1) Rappel des faits et de la procédure : engagement à compter du 16 avril 2018 par BNP PARIBAS REAL ESTATE PROPERTY MANAGEMENT puis transfert à BNP PARIBAS REAL ESTATE le 1er octobre 2018
Madame X a été initialement engagée par BNP PARIBAS REAL ESTATE PROPERTY MANAGEMENT en CDI le 16 avril 2018, en qualité de Gestionnaire, niveau C1.
Son contrat de travail prévoyait une période d’essai de trois mois qui a été renouvelée le 2 juillet 2018 pour trois mois supplémentaires.
Face à la vacance du poste de Juriste Copropriété au sein de BNP PARIBAS REAL ESTATE (autre filiale de BNP), Madame X a postulé pour cet emploi.
Le 22 juin 2018, Monsieur Y, directeur de la Business Unit, a indiqué que la mobilité de Madame X était actée et que le transfert serait au plus tard le 31 octobre 2018.
En août 2018, BNP PARIBAS REAL ESTATE lui a confirmé son souhait de voir Madame X intégrer son nouvel emploi de Juriste Copropriété.
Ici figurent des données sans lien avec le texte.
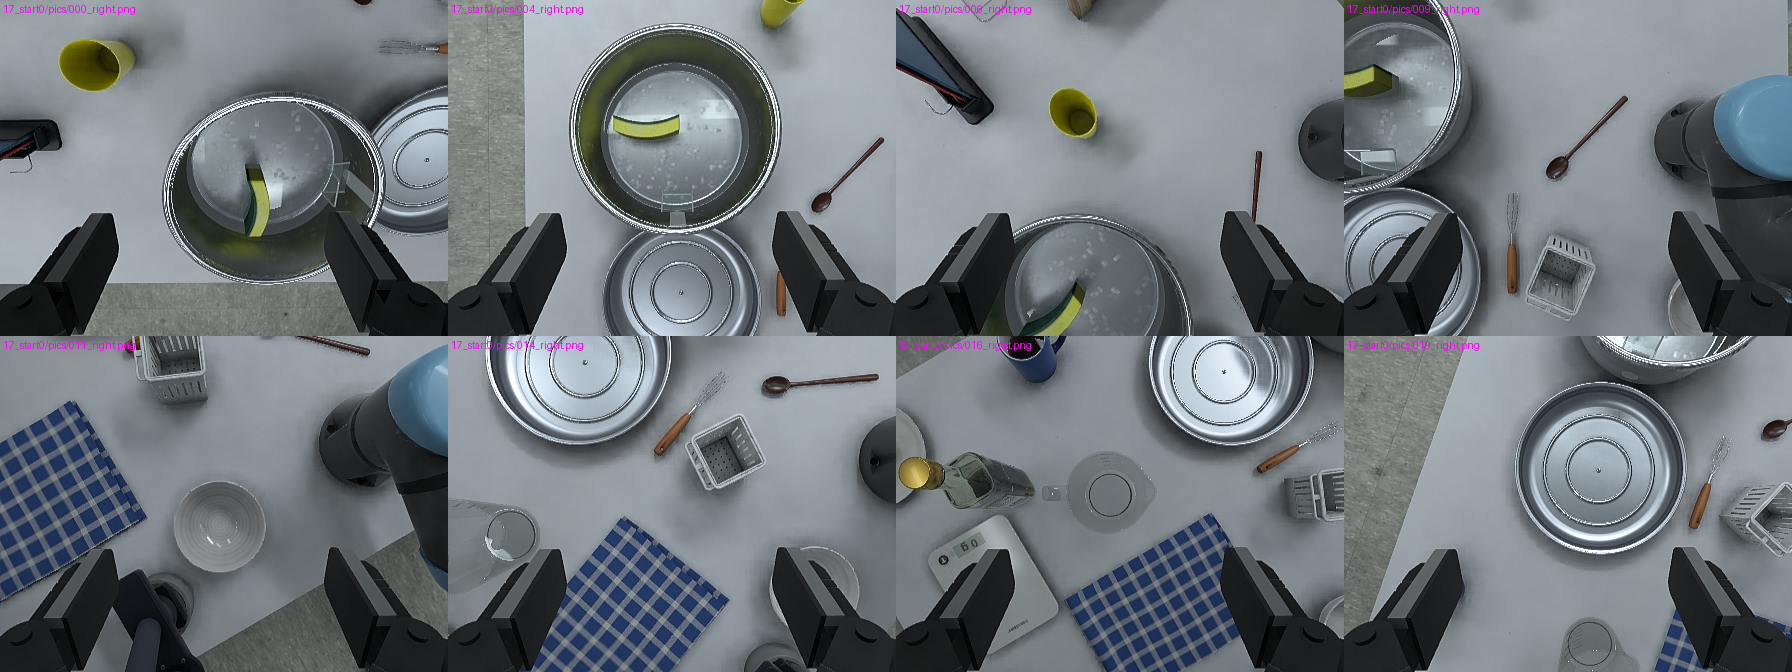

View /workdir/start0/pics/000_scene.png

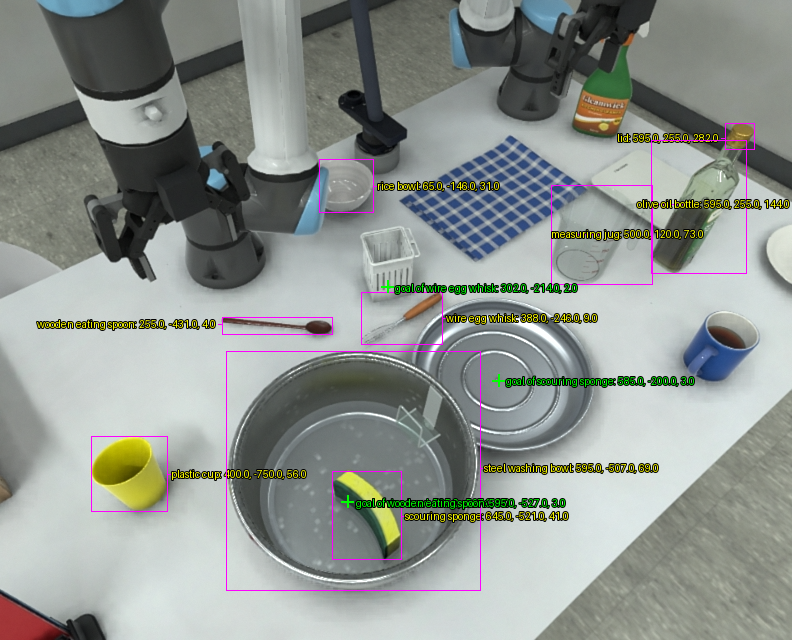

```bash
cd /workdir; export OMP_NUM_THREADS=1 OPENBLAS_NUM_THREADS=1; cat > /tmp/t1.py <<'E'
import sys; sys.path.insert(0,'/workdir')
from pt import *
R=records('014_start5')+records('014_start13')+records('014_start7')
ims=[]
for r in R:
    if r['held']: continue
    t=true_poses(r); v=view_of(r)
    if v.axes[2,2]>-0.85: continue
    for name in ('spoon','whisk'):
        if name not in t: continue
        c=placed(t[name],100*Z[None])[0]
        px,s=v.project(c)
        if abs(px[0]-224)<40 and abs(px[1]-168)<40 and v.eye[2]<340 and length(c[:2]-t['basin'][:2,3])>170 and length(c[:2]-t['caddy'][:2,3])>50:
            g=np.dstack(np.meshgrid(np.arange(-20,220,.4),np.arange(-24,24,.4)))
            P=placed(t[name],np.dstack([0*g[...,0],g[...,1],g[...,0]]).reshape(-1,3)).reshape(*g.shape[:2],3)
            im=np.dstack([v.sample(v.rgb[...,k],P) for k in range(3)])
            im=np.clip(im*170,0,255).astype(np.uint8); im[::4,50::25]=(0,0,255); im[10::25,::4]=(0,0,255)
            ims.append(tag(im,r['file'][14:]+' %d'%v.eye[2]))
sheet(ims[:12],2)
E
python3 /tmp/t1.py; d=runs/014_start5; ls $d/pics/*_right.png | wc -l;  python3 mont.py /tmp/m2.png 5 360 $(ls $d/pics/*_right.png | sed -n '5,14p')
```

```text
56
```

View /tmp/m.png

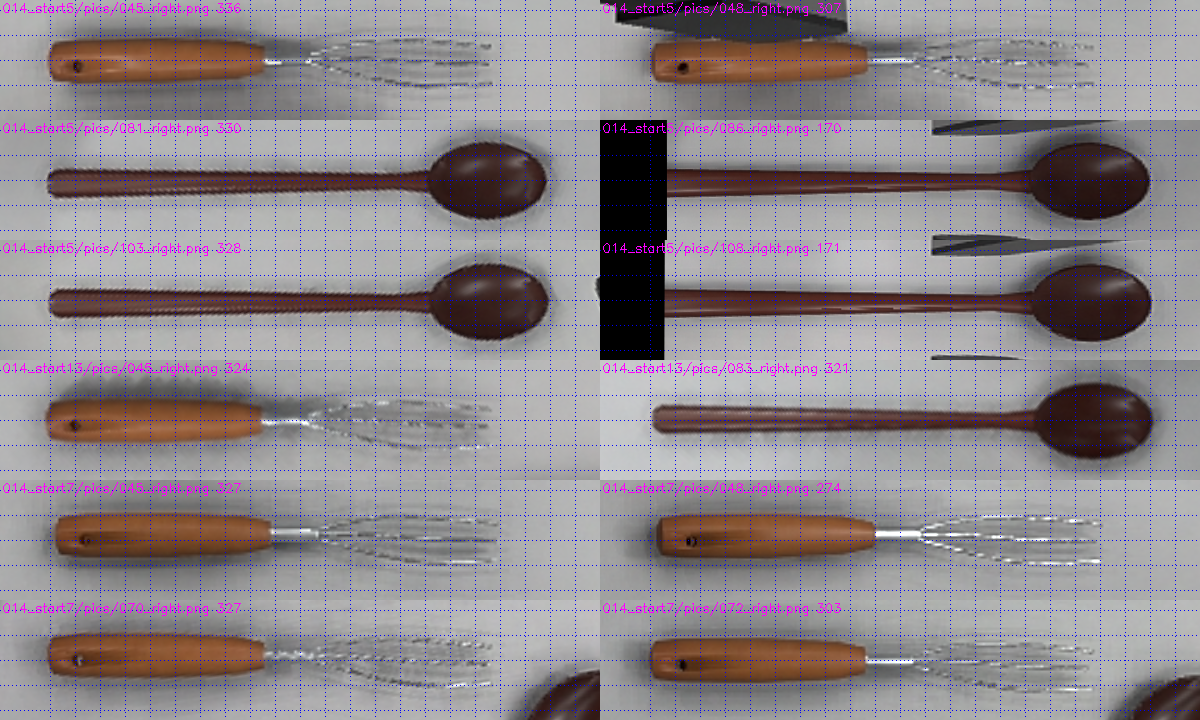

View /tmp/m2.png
Madame X a ainsi été transférée à BNP PARIBAS REAL ESTATE le 1er octobre 2018, pour exercer en qualité de Juriste Copropriété.
Ce nouveau contrat de travail prévoyait une période d’essai de 4 mois calendaires, soit jusqu’au 31 janvier 2019.
Madame X a intégré le poste de Juriste Copropriété, emploi vacant depuis 2 mois au sein de BNP PARIBAS REAL ESTATE.
Lors de sa prise de poste, sa nouvelle supérieure hiérarchique, Madame S lui a simplement indiqué que tout était dans l’ordinateur et qu’elle devait « être curieuse ».
A compter du 10 octobre 2018, Madame X a considéré être victime de harcèlement moral et de harcèlement managérial de la part de Madame S.
Cela s’est traduit notamment par des humiliations fréquentes de Madame S l’encontre de Madame X, en présence de ses collègues.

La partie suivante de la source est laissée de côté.